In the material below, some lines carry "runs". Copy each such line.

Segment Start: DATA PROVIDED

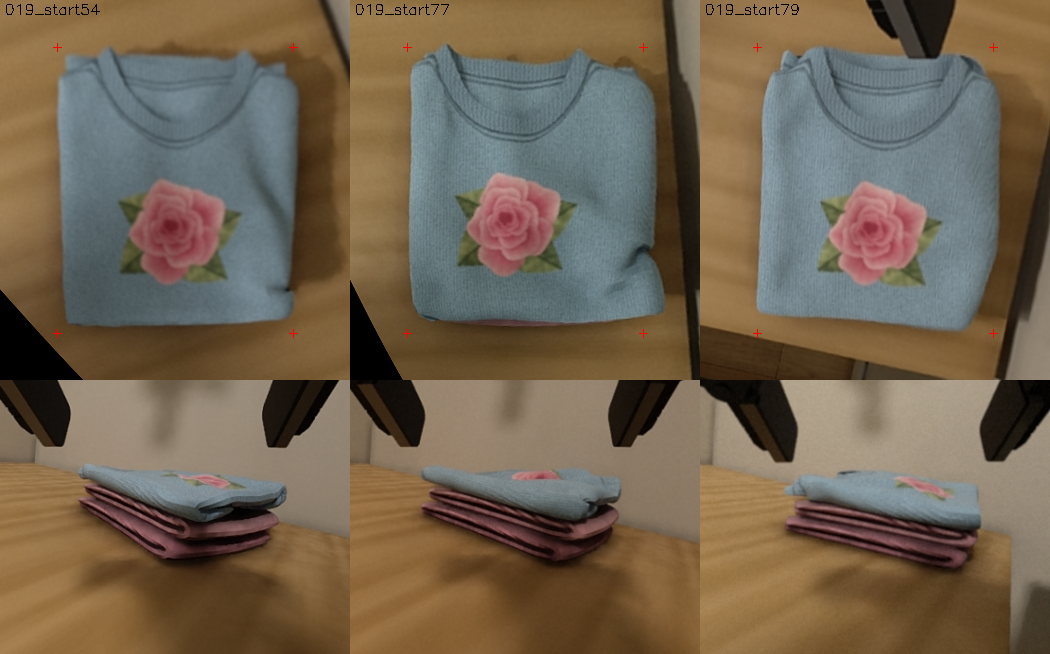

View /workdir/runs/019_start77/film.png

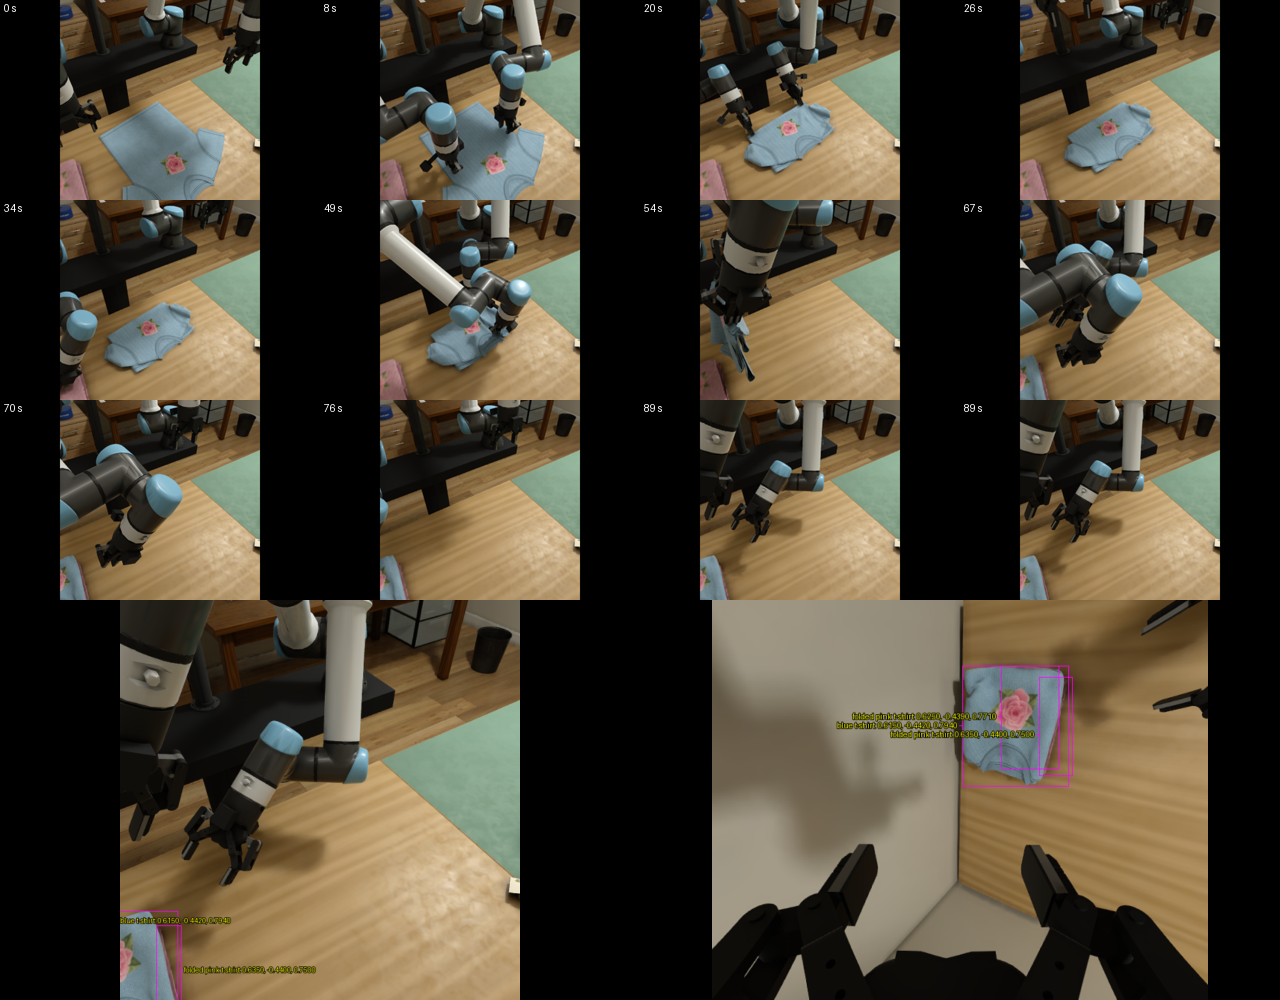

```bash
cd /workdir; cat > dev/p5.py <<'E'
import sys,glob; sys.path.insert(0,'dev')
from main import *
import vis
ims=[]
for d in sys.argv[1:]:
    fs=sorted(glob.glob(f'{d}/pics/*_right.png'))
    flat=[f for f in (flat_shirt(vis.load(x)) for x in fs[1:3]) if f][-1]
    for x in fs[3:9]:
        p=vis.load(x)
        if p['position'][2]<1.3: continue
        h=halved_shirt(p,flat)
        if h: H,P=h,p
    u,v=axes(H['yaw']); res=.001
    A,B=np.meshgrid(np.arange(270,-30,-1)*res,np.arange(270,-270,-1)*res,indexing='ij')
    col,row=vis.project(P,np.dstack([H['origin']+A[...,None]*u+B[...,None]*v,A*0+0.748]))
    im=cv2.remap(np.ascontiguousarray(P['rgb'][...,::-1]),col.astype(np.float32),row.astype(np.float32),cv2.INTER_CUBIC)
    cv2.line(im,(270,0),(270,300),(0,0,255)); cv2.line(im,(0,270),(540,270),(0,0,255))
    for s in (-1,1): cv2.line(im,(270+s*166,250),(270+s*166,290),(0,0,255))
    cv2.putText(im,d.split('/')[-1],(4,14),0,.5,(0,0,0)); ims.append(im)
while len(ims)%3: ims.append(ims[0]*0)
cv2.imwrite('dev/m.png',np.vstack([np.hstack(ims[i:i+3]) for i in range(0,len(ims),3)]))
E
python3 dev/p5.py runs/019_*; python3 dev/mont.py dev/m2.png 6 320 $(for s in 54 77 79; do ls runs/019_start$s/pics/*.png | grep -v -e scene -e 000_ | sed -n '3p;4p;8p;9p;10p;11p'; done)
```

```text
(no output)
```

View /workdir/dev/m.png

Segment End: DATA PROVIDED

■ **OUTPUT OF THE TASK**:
View /workdir/runs/019_start77/film.png
python3 dev/p5.py runs/019_*; python3 dev/mont.py dev/m2.png 6 320 $(for s in 54 77 79; do ls runs/019_start$s/pics/*.png | grep -v -e scene -e 000_ | sed -n '3p;4p;8p;9p;10p;11p'; done)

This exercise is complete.